蚊ではないが、小さな虫が顔の前で「ブンブン」とうるさい。
手で払ってもすぐに、まとわりつく。
人はおろか、車も通り過ぎない。
霊感はないのだが、行く手を阻むような霊気を感じる。
とその瞬間、バキバキッと10mほど前で細い木が倒れ、行く手を防いだ。
なんだ!?
よくわからないが、人とすれ違った感覚があった。
もちろん、周りに誰も人はいない。
結界を敷こうとする御仁がおられるか。
背中には汗が。

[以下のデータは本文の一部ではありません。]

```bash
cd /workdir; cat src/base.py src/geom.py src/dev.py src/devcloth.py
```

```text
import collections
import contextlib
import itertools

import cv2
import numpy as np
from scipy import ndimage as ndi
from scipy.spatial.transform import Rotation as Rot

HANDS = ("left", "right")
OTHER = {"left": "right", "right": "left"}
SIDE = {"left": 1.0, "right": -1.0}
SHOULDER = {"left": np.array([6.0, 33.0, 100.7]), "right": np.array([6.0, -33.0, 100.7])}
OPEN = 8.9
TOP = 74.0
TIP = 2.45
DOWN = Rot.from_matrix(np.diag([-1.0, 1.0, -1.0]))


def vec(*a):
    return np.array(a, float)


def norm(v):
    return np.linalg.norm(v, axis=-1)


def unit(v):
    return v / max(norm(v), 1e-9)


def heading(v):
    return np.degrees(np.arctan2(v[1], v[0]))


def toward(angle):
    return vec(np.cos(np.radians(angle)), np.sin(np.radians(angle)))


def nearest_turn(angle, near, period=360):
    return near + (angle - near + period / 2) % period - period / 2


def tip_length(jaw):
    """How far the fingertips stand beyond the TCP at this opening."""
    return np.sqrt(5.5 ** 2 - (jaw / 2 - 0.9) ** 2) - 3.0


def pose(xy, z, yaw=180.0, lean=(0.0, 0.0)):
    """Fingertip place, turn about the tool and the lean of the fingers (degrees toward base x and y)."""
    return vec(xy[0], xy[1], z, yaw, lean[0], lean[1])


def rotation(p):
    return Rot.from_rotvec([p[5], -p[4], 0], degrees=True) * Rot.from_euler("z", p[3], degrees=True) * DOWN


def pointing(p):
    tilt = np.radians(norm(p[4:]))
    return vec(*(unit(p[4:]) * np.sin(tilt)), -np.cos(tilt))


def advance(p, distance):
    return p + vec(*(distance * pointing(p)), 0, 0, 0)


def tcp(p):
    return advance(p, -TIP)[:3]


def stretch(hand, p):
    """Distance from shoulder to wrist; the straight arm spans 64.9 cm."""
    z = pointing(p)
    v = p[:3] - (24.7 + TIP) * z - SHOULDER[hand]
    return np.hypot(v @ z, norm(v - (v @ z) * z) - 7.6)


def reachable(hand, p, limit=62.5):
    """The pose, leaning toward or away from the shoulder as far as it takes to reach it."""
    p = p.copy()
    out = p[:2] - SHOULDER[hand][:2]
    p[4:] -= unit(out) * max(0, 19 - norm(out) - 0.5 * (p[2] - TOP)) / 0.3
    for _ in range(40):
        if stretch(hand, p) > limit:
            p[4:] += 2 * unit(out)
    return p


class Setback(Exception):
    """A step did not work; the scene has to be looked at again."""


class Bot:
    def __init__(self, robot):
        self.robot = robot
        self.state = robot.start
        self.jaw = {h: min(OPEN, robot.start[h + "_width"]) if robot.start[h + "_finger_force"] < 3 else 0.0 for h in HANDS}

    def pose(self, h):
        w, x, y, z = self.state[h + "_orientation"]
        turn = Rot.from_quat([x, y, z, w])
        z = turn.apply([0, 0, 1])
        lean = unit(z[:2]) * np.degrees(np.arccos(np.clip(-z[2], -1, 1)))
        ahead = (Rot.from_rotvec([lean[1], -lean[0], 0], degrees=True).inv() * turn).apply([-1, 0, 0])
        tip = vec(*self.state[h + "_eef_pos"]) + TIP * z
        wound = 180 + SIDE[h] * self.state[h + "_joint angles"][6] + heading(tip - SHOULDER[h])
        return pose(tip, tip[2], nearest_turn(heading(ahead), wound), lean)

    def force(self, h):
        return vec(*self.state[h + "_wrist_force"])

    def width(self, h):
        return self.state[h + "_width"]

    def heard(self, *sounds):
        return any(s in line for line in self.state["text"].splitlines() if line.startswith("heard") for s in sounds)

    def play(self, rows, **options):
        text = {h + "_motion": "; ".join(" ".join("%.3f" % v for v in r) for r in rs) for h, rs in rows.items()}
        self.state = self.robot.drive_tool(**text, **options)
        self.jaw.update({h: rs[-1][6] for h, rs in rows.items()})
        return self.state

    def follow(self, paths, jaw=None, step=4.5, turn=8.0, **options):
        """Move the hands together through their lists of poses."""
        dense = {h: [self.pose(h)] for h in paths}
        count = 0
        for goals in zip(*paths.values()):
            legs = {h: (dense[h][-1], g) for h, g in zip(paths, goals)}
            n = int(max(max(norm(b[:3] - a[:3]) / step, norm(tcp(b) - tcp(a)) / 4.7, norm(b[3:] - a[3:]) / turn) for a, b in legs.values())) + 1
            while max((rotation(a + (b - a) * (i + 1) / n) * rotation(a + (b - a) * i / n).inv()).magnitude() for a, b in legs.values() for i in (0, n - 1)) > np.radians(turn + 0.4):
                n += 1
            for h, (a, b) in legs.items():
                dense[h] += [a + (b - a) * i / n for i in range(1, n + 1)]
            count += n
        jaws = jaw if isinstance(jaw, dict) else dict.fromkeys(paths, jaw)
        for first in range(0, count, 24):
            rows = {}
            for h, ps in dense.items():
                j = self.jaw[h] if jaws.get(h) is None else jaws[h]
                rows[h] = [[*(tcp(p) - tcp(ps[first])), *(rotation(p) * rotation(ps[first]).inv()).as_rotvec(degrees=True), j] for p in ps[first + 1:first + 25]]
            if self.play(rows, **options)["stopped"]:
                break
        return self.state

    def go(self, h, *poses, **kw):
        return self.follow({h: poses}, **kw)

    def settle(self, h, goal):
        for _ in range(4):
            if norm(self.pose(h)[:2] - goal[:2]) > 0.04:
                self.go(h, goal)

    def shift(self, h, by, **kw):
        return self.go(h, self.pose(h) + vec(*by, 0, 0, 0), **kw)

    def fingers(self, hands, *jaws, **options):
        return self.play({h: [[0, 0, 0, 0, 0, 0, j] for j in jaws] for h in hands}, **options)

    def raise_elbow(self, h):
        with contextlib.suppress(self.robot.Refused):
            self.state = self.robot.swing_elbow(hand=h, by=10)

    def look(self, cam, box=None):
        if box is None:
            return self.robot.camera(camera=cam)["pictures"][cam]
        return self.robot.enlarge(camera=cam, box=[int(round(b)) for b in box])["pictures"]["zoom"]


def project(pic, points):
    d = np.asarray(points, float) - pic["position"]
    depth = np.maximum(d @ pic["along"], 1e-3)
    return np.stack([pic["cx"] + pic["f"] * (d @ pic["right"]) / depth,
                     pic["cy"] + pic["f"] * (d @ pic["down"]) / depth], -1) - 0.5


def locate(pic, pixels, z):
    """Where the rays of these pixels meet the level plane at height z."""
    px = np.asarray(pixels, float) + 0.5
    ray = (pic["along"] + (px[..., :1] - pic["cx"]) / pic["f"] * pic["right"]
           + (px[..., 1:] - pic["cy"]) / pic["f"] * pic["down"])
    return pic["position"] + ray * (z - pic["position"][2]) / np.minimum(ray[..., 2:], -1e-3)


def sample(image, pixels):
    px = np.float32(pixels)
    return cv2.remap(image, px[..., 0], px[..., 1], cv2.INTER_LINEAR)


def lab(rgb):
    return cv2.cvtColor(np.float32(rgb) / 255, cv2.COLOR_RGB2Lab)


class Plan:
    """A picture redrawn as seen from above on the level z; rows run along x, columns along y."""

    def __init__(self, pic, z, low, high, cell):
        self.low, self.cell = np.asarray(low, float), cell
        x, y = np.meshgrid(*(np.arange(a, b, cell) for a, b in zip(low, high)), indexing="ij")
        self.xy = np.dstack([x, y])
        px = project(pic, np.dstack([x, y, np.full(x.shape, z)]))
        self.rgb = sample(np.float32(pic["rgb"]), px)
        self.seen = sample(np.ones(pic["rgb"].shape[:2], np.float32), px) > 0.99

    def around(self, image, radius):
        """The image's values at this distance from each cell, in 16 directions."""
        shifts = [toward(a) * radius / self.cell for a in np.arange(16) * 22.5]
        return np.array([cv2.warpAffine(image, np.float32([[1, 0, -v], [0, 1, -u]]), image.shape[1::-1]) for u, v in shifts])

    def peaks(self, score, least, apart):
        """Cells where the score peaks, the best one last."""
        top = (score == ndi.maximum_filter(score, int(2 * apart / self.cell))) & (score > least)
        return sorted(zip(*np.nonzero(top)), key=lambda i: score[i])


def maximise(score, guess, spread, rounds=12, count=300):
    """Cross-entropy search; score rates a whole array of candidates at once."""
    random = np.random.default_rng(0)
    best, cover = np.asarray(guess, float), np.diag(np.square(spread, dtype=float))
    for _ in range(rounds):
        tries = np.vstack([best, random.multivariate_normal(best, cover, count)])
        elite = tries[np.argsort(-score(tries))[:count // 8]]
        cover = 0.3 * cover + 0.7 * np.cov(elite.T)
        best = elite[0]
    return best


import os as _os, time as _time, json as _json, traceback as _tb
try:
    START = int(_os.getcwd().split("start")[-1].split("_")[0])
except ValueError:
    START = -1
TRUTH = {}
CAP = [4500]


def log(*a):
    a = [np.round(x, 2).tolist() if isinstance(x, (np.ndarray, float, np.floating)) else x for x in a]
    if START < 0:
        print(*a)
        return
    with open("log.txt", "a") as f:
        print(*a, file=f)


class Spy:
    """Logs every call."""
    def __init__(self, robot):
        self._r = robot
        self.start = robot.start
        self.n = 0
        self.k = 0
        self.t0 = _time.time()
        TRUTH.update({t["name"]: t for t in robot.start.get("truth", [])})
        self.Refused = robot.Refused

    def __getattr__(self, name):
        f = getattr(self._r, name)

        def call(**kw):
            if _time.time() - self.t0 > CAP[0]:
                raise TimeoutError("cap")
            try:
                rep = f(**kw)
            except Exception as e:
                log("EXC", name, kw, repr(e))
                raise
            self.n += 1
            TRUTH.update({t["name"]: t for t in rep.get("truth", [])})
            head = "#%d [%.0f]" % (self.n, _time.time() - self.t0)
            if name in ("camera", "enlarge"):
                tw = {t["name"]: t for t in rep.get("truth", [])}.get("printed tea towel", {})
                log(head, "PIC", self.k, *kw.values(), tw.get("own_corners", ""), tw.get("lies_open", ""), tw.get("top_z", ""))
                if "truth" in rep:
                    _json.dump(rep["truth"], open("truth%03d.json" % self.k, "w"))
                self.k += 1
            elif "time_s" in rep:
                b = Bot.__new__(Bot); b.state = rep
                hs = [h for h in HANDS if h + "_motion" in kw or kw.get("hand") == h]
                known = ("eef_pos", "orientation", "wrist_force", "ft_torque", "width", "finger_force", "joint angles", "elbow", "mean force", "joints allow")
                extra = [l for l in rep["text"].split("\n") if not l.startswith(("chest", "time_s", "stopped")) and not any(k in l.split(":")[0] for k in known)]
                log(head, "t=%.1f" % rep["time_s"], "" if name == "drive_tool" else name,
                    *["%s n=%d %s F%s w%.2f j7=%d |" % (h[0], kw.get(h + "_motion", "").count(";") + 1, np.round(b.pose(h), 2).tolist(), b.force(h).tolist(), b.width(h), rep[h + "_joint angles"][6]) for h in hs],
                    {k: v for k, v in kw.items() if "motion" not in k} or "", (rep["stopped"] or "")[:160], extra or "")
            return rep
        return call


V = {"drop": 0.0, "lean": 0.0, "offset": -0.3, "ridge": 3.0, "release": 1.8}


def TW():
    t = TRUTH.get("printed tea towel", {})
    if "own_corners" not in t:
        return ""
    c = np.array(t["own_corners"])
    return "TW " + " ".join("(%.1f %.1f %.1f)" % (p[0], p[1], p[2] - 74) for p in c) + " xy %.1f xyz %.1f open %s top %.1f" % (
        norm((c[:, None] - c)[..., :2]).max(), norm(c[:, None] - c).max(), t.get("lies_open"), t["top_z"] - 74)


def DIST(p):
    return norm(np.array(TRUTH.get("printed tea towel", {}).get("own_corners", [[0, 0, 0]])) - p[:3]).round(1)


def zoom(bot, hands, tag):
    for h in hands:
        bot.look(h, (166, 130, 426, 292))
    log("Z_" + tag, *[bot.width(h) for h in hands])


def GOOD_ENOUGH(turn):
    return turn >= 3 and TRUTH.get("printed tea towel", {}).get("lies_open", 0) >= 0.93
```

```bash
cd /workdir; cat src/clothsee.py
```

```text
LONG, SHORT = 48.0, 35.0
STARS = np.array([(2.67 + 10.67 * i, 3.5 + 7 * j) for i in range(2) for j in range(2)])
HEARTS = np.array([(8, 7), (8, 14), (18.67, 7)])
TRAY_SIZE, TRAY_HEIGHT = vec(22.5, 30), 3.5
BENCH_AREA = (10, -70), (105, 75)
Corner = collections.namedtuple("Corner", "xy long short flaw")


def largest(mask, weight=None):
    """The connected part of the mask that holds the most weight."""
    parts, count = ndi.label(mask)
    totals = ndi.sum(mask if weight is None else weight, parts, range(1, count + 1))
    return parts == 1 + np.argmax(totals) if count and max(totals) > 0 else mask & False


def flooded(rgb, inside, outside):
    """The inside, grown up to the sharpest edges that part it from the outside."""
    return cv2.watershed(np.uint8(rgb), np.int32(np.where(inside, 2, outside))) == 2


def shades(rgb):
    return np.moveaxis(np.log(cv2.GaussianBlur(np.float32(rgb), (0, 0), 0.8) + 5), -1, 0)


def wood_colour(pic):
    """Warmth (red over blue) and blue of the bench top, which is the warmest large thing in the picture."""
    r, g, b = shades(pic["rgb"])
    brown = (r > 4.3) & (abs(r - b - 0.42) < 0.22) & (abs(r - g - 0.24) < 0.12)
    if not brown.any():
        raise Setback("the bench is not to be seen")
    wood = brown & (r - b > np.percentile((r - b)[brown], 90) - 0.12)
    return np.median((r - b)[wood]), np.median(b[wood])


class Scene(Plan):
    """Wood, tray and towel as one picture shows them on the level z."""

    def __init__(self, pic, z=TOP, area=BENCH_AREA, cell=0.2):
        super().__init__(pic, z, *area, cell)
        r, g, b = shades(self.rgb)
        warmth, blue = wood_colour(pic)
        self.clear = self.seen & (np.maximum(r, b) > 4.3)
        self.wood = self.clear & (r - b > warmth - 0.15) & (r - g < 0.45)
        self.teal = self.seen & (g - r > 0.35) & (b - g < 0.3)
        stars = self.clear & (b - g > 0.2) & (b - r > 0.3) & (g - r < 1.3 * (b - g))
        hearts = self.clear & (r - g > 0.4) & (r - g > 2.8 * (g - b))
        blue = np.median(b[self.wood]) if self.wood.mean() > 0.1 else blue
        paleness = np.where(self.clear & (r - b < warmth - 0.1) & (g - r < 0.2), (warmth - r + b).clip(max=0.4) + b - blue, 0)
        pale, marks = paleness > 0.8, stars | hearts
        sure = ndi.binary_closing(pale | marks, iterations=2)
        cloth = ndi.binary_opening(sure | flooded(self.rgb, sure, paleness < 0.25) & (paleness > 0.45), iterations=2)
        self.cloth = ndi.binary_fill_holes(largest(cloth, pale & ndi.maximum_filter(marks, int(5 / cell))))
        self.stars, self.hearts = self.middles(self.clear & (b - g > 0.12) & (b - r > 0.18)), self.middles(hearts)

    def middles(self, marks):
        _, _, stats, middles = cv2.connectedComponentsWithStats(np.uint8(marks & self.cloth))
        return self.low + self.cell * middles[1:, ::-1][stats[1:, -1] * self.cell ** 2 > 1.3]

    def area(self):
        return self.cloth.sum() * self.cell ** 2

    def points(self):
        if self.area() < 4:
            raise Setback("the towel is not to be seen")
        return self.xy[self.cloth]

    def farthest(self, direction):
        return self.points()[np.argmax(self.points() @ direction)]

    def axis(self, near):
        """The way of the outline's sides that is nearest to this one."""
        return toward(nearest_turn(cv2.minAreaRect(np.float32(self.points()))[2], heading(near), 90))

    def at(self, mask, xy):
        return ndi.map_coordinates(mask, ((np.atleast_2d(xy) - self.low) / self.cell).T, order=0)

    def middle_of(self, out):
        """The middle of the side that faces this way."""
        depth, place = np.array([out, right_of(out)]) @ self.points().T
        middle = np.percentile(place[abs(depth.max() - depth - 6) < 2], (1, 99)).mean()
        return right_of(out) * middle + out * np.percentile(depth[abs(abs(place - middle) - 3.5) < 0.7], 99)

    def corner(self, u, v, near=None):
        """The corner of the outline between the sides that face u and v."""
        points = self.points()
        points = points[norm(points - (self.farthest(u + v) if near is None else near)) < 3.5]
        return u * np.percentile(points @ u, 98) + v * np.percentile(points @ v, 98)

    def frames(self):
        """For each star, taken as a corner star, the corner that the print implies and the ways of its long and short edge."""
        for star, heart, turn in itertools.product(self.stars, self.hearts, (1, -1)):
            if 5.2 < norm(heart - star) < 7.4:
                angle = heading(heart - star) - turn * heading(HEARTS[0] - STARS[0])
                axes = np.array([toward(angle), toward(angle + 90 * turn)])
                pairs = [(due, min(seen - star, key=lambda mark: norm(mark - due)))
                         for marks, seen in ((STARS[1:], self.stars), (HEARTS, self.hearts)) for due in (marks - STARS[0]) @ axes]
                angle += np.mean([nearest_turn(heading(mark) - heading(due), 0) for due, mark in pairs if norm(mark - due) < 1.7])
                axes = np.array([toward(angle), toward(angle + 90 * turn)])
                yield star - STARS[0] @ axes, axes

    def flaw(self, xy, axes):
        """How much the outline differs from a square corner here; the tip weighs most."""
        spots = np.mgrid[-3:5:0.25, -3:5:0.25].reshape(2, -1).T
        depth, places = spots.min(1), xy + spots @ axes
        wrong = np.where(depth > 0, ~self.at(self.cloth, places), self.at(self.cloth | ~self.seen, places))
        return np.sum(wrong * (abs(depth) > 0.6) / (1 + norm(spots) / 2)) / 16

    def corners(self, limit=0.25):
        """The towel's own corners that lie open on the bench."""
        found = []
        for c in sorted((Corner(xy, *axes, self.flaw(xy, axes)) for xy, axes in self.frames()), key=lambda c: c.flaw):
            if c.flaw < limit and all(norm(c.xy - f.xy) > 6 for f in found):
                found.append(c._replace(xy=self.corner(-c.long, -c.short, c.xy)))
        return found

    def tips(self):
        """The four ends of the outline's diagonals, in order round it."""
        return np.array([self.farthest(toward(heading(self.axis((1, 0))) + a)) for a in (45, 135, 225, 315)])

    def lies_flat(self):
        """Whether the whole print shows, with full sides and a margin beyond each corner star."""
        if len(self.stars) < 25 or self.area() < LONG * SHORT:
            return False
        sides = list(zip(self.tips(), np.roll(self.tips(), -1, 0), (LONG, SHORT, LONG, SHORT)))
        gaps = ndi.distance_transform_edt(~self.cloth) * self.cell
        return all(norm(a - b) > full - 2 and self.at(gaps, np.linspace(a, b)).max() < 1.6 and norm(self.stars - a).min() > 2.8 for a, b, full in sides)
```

いや冷や汗か。
倒木を前に、立ちすくんだ。
ここまで来て、「戻れ」なんて殺生な。
かすかな音が耳に入った。
次第に大きくなっていく。
しばらくすると、車が倒木を乗り越えていった。
そんなものだったのか。
続いて観光客らしきレンタカーも。
減速してきたので、倒木をどかしてやった。
な~んだぁ。
先達がいるなら、いざ参らん。
心細さが一気に吹き飛んで、ずんずん歩く。
1番札所の石碑にたどり着いた。
説明が遅くなったが、小豆島の88カ所は、瀬戸内の島に多くある88カ所をまねた写し霊場の一つ。
島とはいえ全長約150kmもあり、徒歩だと5、6泊はかかるという。
伝承では、讃岐にいた弘法大師が、京都に行く途中に小豆島に立ち寄ったことがいわれという。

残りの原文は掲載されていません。